On Sunday, the Grand Rapids Press ran an article on page A9 entitled, Most ICE detainees arrested on local charges. 

The article, written by Michael Kransz, is based on data obtained by the Grand Rapids Press because of a FOIA. The data looks numbers from 2017, some of which was known previously, but now there is more evidence to support the claims of Movimiento Cosecha GR and GR Rapid Response to ICE.

For months now, the local campaign to end the ICE contract that the Kent County Sheriff’s Department has had since 2012, has argued that many of the charges brought against the immigrant community are for non-violent offenses, yet these charges often end with ICE putting a hold on the immigrants.

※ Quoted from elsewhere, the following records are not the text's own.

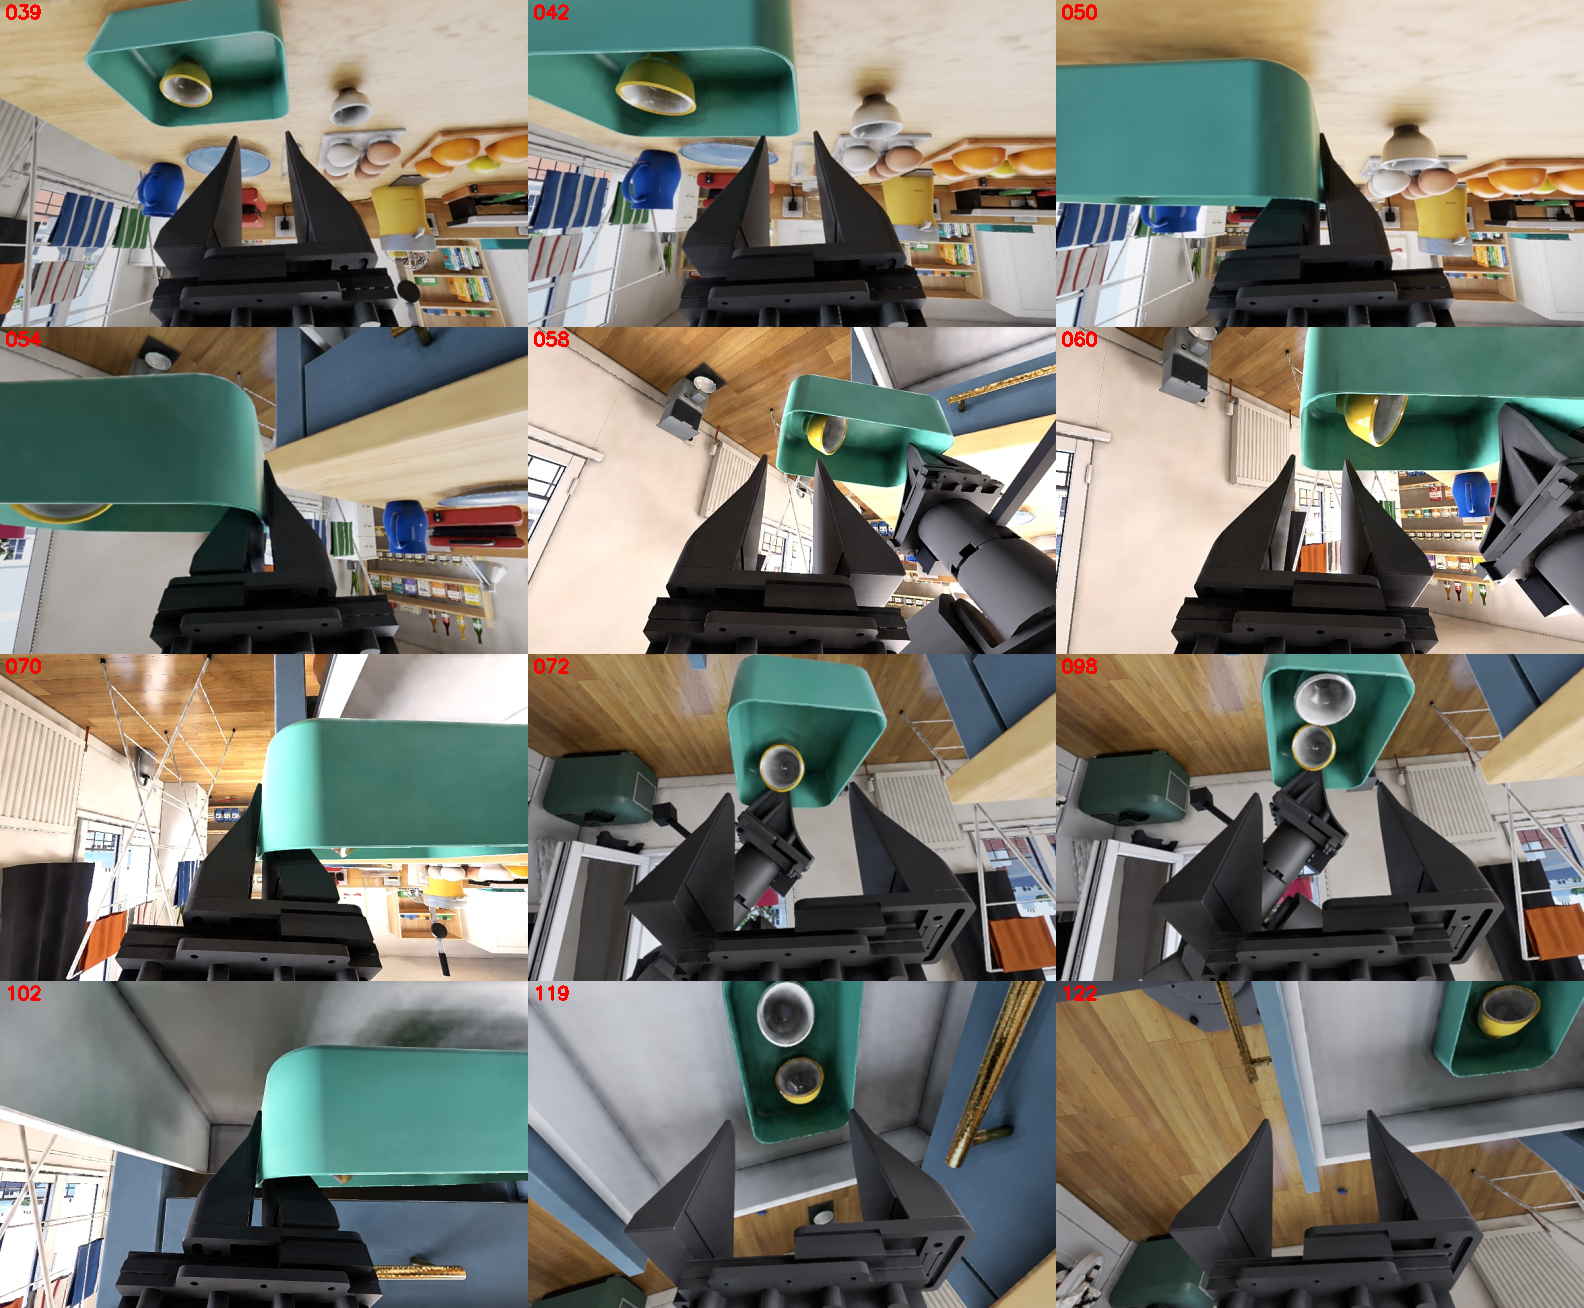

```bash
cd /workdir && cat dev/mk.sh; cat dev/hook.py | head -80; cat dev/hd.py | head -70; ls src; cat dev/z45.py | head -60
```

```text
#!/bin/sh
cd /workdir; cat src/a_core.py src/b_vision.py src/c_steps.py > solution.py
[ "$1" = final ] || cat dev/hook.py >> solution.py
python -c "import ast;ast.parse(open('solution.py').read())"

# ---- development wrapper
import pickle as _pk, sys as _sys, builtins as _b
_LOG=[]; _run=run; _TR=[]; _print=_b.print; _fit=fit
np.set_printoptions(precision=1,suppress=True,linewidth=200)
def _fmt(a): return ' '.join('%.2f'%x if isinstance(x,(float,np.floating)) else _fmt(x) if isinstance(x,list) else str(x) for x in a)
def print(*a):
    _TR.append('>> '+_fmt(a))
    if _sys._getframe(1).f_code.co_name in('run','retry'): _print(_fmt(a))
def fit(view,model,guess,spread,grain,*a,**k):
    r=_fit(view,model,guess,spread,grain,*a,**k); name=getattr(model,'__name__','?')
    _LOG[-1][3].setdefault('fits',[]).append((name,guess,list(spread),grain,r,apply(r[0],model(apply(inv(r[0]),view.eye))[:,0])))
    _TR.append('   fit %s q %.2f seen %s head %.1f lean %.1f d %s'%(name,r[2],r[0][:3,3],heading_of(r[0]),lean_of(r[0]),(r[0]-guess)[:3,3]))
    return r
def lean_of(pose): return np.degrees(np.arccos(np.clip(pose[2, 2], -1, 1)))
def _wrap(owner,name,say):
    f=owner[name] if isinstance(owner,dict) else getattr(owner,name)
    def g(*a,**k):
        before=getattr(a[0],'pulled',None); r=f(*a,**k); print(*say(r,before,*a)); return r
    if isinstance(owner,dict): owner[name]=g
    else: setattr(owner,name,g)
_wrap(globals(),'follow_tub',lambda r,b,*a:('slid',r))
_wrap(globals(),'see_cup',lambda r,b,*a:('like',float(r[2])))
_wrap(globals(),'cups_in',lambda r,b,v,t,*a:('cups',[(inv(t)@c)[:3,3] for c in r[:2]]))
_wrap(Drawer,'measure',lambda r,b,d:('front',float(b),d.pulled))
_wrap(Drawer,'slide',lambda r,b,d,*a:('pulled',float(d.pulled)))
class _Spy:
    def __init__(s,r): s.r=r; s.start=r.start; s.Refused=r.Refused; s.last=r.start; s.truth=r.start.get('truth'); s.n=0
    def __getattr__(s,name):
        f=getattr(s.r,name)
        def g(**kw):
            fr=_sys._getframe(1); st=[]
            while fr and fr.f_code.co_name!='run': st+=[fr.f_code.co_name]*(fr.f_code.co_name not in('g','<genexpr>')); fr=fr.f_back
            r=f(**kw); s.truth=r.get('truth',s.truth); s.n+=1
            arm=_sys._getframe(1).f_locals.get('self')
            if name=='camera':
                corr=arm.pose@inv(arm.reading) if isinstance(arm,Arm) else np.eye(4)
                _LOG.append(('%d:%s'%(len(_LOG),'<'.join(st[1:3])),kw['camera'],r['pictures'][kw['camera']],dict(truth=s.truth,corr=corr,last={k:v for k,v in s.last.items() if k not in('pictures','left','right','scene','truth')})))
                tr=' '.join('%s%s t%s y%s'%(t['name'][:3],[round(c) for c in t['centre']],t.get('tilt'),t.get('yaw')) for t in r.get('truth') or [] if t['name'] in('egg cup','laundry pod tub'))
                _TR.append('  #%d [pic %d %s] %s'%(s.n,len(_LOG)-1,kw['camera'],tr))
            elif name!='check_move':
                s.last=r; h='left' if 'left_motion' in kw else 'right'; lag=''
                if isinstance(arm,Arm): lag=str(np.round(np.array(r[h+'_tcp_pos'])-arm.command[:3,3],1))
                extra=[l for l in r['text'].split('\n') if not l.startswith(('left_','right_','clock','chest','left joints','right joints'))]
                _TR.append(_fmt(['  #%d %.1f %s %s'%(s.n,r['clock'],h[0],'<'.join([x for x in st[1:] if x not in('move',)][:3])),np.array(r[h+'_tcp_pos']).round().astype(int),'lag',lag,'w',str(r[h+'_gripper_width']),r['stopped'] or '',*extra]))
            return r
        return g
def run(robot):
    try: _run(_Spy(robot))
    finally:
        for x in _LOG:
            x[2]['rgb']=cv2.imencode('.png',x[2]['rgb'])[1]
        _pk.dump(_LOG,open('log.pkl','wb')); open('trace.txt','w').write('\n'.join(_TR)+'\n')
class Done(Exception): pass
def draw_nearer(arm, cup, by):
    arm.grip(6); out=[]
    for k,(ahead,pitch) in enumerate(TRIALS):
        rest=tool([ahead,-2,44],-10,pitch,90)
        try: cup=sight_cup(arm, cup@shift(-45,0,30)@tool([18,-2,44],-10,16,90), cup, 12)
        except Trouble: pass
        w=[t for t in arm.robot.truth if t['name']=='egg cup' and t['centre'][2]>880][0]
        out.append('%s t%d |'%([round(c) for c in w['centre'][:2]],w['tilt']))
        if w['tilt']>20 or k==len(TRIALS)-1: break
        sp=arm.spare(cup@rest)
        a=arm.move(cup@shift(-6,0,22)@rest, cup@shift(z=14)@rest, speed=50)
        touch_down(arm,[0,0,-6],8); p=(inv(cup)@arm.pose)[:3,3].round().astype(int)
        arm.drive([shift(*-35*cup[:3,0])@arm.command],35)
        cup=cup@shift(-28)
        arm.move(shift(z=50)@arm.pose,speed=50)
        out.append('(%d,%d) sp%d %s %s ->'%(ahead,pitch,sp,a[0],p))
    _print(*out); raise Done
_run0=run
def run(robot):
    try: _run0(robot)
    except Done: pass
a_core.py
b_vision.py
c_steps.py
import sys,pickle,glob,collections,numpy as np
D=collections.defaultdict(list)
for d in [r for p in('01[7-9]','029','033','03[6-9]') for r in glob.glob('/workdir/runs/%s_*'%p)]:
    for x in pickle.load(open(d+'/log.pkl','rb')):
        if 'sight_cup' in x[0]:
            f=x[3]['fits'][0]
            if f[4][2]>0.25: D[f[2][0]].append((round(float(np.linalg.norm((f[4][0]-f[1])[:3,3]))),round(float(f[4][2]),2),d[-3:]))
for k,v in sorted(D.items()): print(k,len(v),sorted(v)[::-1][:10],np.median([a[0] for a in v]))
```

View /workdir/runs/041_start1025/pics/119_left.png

The Grand Rapids Press article states:

Protesters have argued the county’s contract and cooperation with ICE incentives racial profiling of Latinos and the number of immigrants arrested for minor infractions or nonviolent crimes, thereby exposing them to deportation.

ICE argues its work focuses on those who “pose a threat to national security, public safety and border security,” Walls said in an email. He added that other “classes or categories of removable aliens” aren’t exempted.

It is interesting that the Press cites an ICE official, but doesn’t cite directly someone with Movimiento Cosecha GR or GR Rapid Response to ICE, even though both groups have made themselves available to the news media since the campaign to end the contract began in late June.

The GR Press article continues by giving a breakdown of the charges against immigrants that has led to a detainer request from ICE in Kent County. Not that few of the charges would fall under the categories of “pose a threat to national security, public safety and border security.”

The top six arresting charges last year were:

  • Driving with a suspended license: 37
  • Domestic violence: 31
  • Operating while intoxicated: 28
  • False information to a police officer: 7
  • Assault or attempt to assault a police officer: 5
  • No driver’s license or never applied: 5

This new data confirms what members of Movimiento Cosecha GR and GR Rapid Response to ICE have been saying since June, that the immigrant community is being targeted by ICE for minor and non-violent offenses, such as not having a drivers license. Therefore, the Kent County Sheriff’s Department contract with ICE not only contributes to the separation of immigrant families, it unnecessarily causes harm and trauma to that community.

In addition, based on a letter sent to retiring Sheriff Larry Stelma in late September, the County is not legally obligated to have a contract with ICE or even hold immigrants that ICE has requested a detainer for. As the letter from MIRC and the ACLU states: 

In sum, detainers are optional. They are simply requests, not mandates, from ICE for a local law enforcement entity to hold an individual beyond the time she or he otherwise would have been released from local custody. Your office has the option to stop this practice at any time.

I spoke with volunteer organizer with Movimiento Cosecha GR, Gema Lowe, who had this to say about the new information obtained through a FOIA:

All along we have been saying that mobility and to be able to driver and take a test has no connection to one’s immigration status. People are able to drive in MI should be able to get a drivers license. This data confirms what we have been saying all along and that separating families is not justified because people don’t have a drivers licenses. If there is an incentive for officers to pull people over, it’s an economic incentive to profile people who look like they might be an immigrant. And this is exactly why we need to end the ICE contract with the Sheriff’s department. It is the right thing to do and it will mean that they will no longer be comp0licit with this violence,If they really want to build trust with the immigrant community, then this is the step that they would take.

Movimiento Cosecha GR is currently working on a statewide campaign to obtain drivers licenses for all, in addition to resisting ICE violence in Kent County, along with the group GR Rapid Response to ICE.